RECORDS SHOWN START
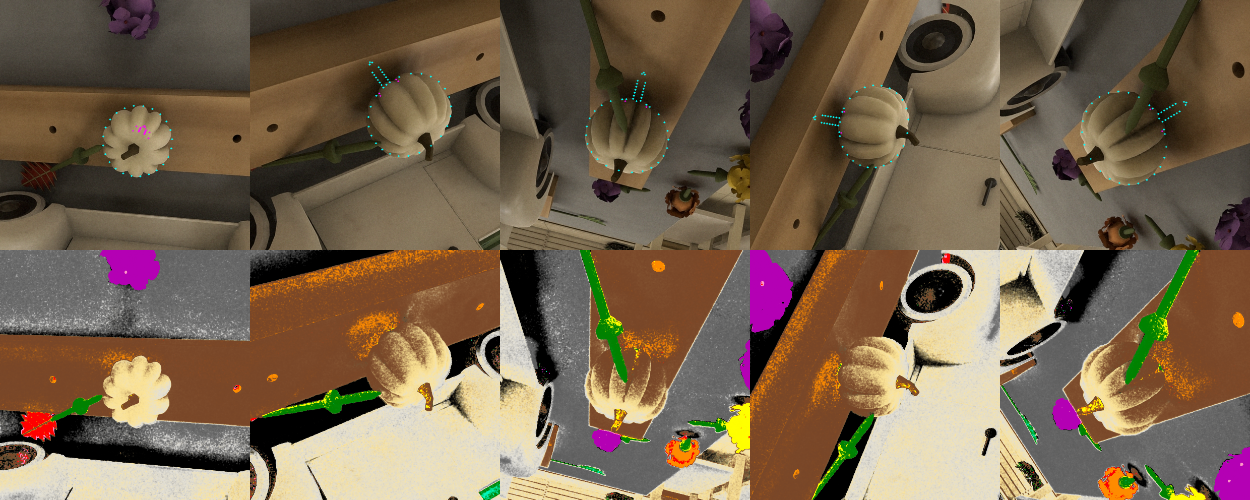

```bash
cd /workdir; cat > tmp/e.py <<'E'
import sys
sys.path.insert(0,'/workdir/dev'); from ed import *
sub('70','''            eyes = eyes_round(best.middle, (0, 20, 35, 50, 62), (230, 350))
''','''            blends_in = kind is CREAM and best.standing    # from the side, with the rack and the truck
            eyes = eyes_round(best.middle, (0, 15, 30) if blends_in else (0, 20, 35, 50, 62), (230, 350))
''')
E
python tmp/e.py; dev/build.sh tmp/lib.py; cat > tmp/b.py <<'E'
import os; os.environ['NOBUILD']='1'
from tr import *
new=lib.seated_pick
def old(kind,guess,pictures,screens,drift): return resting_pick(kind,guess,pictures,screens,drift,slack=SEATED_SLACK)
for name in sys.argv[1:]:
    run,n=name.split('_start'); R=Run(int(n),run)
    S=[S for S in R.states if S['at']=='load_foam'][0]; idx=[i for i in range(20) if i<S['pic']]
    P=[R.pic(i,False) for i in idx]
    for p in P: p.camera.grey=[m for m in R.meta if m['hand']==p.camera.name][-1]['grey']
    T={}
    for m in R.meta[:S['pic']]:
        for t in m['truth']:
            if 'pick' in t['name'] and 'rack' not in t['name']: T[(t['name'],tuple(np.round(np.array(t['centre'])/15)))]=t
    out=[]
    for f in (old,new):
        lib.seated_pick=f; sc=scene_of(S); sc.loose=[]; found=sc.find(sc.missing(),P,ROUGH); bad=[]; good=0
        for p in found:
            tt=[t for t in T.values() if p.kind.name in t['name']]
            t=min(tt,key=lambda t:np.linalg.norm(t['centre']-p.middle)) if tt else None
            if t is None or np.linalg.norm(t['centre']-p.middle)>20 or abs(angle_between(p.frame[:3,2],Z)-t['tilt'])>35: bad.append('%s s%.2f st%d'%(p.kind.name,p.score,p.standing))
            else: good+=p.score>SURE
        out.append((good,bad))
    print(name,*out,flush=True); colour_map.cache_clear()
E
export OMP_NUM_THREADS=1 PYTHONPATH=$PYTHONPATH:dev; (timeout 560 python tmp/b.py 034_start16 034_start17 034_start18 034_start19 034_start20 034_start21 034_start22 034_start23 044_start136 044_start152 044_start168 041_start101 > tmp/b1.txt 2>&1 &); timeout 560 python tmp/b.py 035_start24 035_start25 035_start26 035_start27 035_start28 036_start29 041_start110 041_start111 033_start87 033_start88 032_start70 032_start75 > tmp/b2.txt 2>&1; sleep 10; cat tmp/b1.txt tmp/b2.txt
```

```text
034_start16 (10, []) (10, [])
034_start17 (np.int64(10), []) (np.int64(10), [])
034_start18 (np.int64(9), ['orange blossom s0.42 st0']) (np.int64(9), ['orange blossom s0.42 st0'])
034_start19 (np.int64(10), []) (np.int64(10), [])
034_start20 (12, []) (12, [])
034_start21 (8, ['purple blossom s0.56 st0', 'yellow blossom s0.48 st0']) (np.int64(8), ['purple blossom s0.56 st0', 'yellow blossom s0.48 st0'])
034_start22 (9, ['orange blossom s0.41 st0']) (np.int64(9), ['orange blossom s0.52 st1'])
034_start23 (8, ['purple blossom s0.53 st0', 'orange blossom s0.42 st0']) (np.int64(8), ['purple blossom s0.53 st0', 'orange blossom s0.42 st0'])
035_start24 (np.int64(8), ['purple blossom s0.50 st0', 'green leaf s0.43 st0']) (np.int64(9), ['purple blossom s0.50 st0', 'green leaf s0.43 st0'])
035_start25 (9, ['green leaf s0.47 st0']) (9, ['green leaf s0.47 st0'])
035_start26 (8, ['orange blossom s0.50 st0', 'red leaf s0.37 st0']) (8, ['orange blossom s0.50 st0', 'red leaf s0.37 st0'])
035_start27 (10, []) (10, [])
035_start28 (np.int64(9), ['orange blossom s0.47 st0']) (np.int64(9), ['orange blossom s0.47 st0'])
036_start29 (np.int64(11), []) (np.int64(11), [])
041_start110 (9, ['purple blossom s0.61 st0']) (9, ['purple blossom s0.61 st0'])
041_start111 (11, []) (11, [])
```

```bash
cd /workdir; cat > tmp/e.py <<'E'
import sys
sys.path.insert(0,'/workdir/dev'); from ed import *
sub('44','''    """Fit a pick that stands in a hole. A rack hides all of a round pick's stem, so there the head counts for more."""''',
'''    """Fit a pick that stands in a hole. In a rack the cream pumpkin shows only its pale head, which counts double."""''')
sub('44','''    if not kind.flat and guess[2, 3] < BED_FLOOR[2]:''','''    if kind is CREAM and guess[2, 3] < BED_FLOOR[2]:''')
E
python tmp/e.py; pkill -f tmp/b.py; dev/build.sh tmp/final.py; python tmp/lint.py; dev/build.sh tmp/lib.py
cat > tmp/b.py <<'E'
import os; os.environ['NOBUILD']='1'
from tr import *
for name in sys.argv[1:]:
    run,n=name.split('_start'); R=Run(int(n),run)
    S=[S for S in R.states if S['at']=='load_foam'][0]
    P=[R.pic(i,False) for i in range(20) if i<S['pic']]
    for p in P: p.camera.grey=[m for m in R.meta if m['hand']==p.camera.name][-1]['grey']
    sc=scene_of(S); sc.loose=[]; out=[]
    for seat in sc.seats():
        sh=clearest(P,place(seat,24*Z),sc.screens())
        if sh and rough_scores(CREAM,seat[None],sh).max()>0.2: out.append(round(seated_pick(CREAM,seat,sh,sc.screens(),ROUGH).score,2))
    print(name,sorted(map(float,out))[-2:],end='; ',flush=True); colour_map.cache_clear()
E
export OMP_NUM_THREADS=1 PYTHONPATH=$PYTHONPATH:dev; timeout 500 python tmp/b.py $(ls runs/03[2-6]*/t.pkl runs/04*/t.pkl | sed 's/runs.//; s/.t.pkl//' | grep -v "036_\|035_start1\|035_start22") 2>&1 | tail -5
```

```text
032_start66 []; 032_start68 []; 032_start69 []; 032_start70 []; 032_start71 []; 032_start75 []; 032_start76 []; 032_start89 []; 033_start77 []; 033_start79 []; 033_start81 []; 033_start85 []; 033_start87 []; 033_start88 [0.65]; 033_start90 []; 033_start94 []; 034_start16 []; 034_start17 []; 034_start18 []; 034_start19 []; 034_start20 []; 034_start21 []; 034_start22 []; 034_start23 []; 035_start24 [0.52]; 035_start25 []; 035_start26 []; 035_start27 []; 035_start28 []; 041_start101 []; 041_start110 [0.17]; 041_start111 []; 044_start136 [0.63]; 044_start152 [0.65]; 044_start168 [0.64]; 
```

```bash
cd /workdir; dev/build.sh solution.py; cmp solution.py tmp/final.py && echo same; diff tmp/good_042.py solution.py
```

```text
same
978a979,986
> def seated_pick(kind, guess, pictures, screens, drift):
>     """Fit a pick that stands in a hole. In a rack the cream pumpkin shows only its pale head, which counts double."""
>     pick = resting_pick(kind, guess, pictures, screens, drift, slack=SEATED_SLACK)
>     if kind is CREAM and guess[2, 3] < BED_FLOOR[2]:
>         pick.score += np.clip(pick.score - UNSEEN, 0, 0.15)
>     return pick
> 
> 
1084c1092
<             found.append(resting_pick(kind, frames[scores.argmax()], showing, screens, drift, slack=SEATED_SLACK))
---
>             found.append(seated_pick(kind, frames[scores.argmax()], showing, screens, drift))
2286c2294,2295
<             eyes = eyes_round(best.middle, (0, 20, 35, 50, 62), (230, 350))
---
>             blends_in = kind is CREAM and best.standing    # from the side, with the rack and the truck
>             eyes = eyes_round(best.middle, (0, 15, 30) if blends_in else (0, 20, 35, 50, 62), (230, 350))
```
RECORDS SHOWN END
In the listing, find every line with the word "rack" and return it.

''','''            blends_in = kind is CREAM and best.standing    # from the side, with the rack and the truck
            if 'pick' in t['name'] and 'rack' not in t['name']: T[(t['name'],tuple(np.round(np.array(t['centre'])/15)))]=t
sub('44','''    """Fit a pick that stands in a hole. A rack hides all of a round pick's stem, so there the head counts for more."""''',
'''    """Fit a pick that stands in a hole. In a rack the cream pumpkin shows only its pale head, which counts double."""''')
>     """Fit a pick that stands in a hole. In a rack the cream pumpkin shows only its pale head, which counts double."""
>             blends_in = kind is CREAM and best.standing    # from the side, with the rack and the truck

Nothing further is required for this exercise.